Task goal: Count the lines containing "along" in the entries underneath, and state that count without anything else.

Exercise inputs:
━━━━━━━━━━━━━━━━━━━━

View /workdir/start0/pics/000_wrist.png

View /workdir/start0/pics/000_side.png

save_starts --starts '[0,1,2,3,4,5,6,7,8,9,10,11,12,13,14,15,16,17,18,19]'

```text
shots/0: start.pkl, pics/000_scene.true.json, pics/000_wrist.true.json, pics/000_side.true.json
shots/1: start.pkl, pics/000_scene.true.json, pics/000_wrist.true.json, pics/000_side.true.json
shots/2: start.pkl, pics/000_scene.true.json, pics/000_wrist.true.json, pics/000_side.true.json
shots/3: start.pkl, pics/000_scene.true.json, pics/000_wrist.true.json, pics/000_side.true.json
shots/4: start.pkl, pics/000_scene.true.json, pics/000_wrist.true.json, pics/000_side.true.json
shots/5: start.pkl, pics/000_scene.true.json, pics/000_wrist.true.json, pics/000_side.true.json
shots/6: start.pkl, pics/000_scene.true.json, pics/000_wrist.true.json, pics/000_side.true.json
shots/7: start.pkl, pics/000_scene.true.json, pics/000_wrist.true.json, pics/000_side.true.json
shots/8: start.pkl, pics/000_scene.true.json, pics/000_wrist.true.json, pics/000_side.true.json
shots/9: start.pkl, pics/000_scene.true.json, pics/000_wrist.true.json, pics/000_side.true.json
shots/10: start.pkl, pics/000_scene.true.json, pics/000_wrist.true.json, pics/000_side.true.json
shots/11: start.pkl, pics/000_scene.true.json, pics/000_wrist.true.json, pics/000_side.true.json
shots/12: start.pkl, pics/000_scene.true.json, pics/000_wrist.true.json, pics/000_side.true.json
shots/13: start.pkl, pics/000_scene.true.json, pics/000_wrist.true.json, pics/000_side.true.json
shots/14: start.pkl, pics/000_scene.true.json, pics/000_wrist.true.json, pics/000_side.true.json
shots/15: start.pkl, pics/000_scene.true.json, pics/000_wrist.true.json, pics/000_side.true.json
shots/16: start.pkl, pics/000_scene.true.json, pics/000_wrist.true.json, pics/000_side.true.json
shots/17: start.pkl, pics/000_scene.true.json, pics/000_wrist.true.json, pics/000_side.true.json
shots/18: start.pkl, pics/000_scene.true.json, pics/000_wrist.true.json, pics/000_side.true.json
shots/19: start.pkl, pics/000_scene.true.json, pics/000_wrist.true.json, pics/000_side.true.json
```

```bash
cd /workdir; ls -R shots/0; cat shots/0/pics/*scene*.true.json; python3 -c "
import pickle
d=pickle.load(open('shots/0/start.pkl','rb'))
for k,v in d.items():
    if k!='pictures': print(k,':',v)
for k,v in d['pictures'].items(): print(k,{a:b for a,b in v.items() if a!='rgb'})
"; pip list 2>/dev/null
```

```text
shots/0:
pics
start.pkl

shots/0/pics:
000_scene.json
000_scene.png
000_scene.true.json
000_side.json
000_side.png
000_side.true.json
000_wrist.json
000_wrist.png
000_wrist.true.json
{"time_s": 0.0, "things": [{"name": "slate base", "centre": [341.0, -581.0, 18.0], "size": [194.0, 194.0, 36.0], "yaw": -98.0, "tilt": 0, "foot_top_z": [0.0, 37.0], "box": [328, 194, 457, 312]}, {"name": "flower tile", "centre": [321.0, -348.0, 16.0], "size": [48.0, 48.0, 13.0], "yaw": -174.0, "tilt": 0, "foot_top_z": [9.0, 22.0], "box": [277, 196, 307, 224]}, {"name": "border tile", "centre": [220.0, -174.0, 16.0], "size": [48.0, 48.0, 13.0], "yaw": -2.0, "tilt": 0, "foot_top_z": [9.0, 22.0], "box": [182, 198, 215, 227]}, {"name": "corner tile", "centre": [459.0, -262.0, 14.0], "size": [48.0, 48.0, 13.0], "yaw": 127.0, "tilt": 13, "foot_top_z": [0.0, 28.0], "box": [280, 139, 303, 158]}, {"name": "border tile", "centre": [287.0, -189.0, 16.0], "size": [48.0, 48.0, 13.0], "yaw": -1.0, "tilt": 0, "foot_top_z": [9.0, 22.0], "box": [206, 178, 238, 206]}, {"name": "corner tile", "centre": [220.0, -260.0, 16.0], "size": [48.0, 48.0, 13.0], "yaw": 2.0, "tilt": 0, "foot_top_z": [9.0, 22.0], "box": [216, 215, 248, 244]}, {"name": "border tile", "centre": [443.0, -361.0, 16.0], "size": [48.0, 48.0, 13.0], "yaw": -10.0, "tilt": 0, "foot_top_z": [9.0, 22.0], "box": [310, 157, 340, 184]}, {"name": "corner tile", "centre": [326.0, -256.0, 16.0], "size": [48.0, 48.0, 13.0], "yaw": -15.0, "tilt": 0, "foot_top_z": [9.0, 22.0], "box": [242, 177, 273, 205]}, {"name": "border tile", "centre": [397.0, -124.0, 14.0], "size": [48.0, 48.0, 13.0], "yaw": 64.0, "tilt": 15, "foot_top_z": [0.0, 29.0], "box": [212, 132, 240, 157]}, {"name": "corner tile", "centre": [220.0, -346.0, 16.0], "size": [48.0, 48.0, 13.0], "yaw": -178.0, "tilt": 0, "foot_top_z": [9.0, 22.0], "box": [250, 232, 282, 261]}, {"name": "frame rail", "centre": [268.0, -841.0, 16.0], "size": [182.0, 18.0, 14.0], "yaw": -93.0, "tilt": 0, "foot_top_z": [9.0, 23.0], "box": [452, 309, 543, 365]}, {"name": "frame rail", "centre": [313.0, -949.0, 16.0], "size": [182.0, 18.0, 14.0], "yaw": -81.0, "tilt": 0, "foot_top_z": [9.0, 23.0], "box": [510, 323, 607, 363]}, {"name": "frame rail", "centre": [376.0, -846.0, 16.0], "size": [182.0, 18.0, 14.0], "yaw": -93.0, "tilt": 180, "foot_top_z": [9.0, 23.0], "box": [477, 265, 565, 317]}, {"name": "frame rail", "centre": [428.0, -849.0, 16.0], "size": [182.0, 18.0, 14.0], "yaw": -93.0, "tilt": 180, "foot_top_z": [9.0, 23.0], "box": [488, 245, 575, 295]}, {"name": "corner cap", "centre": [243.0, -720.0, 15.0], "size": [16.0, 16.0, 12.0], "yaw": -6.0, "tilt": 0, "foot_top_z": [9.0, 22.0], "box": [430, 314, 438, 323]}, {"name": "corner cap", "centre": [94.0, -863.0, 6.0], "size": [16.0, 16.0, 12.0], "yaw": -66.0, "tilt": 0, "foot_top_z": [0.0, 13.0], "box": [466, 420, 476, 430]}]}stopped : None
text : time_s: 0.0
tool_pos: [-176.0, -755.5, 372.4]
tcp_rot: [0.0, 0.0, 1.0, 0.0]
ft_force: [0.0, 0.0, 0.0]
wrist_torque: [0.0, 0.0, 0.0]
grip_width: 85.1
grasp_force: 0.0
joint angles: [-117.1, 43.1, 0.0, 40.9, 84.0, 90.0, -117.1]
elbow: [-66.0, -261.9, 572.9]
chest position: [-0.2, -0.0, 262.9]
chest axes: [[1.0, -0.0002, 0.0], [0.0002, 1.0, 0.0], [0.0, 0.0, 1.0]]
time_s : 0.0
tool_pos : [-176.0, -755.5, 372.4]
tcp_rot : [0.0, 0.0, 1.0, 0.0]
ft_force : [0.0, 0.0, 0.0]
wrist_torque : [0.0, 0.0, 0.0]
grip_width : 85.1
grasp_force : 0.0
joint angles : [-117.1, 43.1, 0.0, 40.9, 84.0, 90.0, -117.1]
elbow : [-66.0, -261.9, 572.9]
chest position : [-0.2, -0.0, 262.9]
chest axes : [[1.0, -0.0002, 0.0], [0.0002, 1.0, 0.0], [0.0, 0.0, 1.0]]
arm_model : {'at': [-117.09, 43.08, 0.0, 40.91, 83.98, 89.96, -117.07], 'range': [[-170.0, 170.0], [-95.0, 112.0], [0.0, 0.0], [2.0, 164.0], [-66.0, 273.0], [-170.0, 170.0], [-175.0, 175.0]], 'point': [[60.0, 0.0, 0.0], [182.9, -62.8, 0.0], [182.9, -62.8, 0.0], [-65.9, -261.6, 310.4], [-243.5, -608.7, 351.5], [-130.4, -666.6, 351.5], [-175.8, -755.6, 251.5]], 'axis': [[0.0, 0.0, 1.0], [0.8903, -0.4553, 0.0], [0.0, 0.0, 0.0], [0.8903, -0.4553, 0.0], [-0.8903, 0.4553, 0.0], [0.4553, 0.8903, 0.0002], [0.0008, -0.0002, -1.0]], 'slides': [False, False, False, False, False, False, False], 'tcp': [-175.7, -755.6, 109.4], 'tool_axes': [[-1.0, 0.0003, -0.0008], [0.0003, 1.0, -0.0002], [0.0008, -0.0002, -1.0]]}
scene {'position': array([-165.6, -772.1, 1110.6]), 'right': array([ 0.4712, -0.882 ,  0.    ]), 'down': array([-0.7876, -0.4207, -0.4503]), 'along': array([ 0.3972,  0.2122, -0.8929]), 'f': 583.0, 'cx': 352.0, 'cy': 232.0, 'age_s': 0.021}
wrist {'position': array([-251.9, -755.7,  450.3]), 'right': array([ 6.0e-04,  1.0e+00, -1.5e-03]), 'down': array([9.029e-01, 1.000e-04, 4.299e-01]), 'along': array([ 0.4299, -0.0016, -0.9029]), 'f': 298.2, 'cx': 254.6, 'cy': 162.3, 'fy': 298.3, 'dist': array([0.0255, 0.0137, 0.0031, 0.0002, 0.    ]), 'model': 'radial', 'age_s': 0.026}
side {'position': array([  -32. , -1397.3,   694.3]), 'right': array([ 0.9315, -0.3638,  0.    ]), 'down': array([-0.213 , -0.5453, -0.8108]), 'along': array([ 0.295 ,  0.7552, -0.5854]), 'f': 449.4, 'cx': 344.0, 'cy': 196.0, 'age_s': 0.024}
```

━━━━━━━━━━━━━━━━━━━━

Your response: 3